View Galois extensions for particular groups | View other specific information about dihedral group:D8

This article discuss various examples of Galois extensions of fields for which the Galois group is dihedral group:D8.

Fourth roots of a non-square

Suppose K is a field of characteristic not equal to two, such that -1 is not a square in K. Suppose b is an element of K such that neither b nor -b is a square in K. Then, the extension:

K(\theta,i)

where \theta is a fourth root of b and i is a squareroot of -1, is a Galois extension whose automorphism group is the dihedral group of order eight.

A concrete example is \mathbb{Q}(2^{1/4},i).

Description of the automorphisms

The dihedral group is given by the presentation:

\langle a,x \mid a^4 = x^2 = 1, xax = a^{-1} \rangle.

Here, a acts by fixing i and sending \theta to i\theta, while x fixes \theta and sends i to -i.

In fact, the dihedral group acts on the set \{ \theta, i\theta, -\theta, -i\theta \} precisely the way it acts on the vertices of a square. In the concrete case of \mathbb{Q}(2^{1/4},i), these elements, when plotted in \mathbb{C} do form the vertices of a square, so the Galois automorphisms correspond to the usual rotations and reflections.

Galois correspondence for subgroups

For more on the subgroup structure, refer subgroup structure of dihedral group:D8.
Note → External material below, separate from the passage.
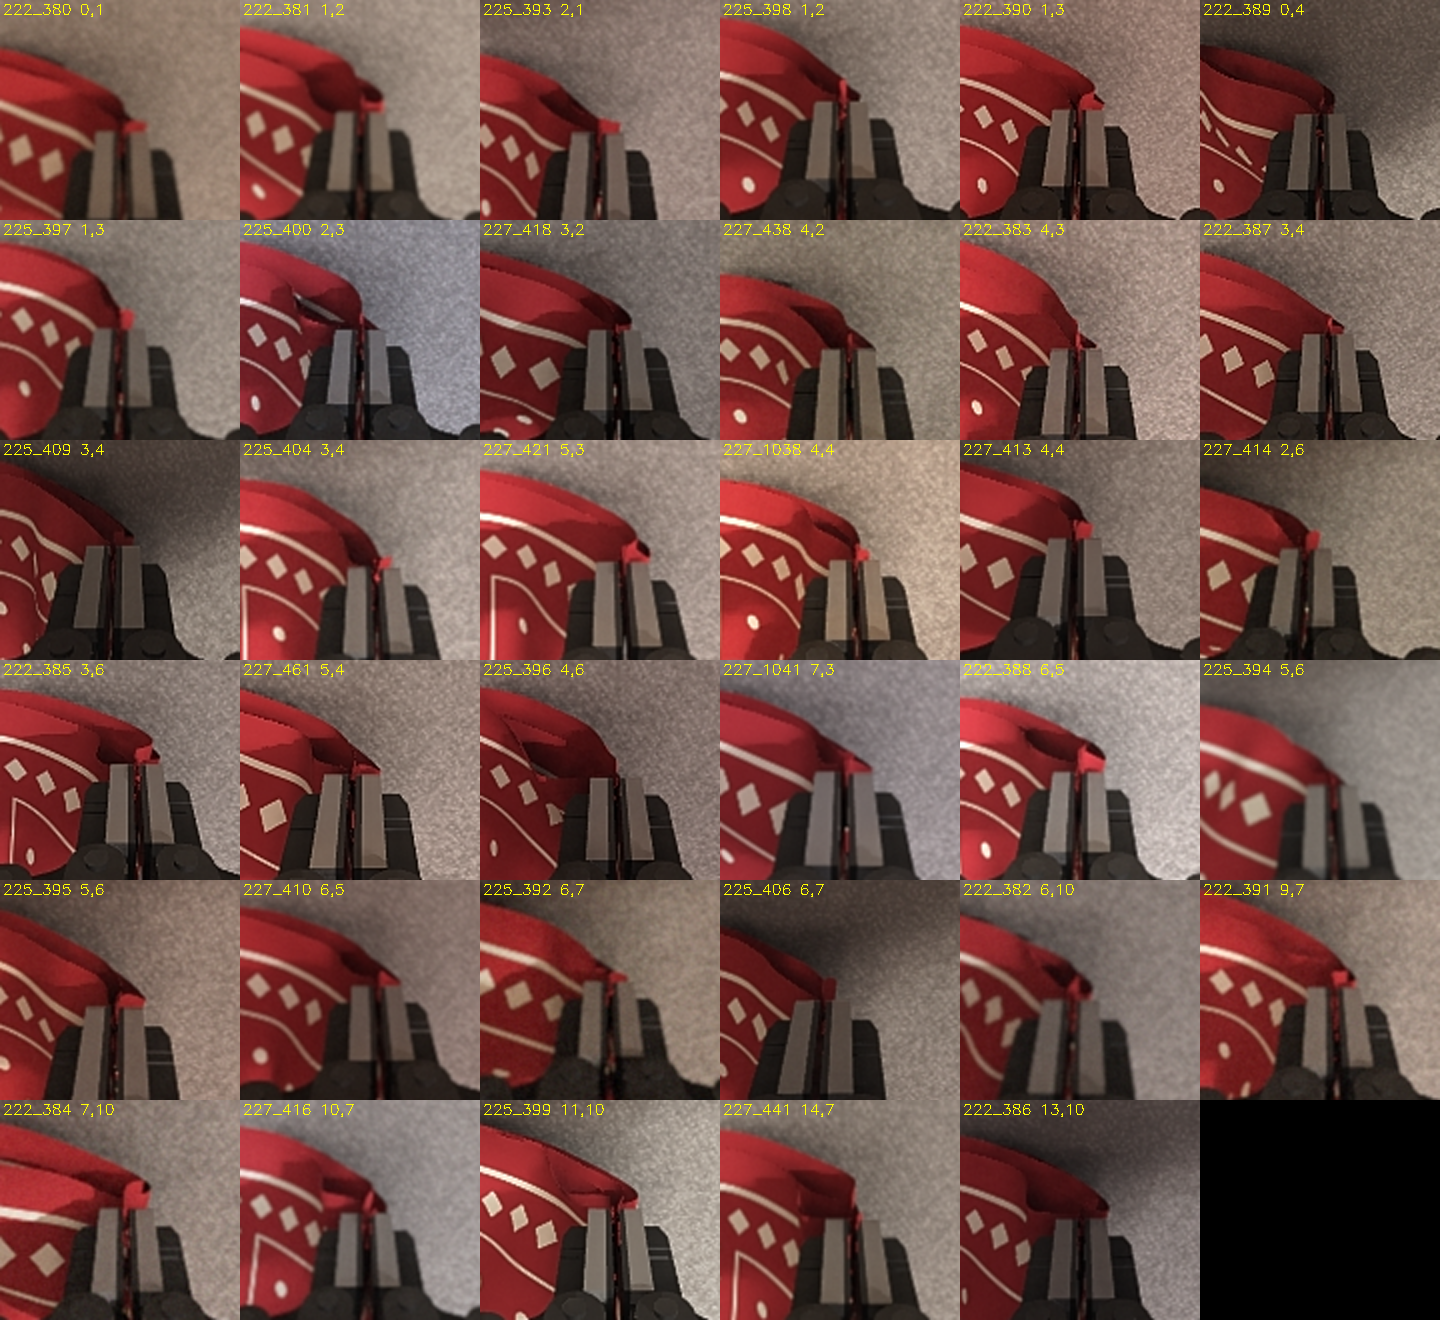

  1. The trivial subgroup corresponds to the whole field K(\theta,i).
  2. The center corresponds to the subfield K(\theta^2,i).
  3. The two-element subgroup generated by x corresponds to the subfield K(\theta). The two-element subgroup generated by a^2x corresponds to the subfield K(i\theta). The other two-element subgroups correspond to the subfields K(\theta(1+i)/2) and K(\theta(1-i)/2).
  4. The four-element subgroup generated by a^2 and x corresponds to K(\theta^2).
  5. The four-element subgroup generated by a^2 and ax corresponds to K(i\theta^2).
  6. The cyclic four-element subgroup generated by a corresponds to K(i).
  7. The whole group corresponds to K.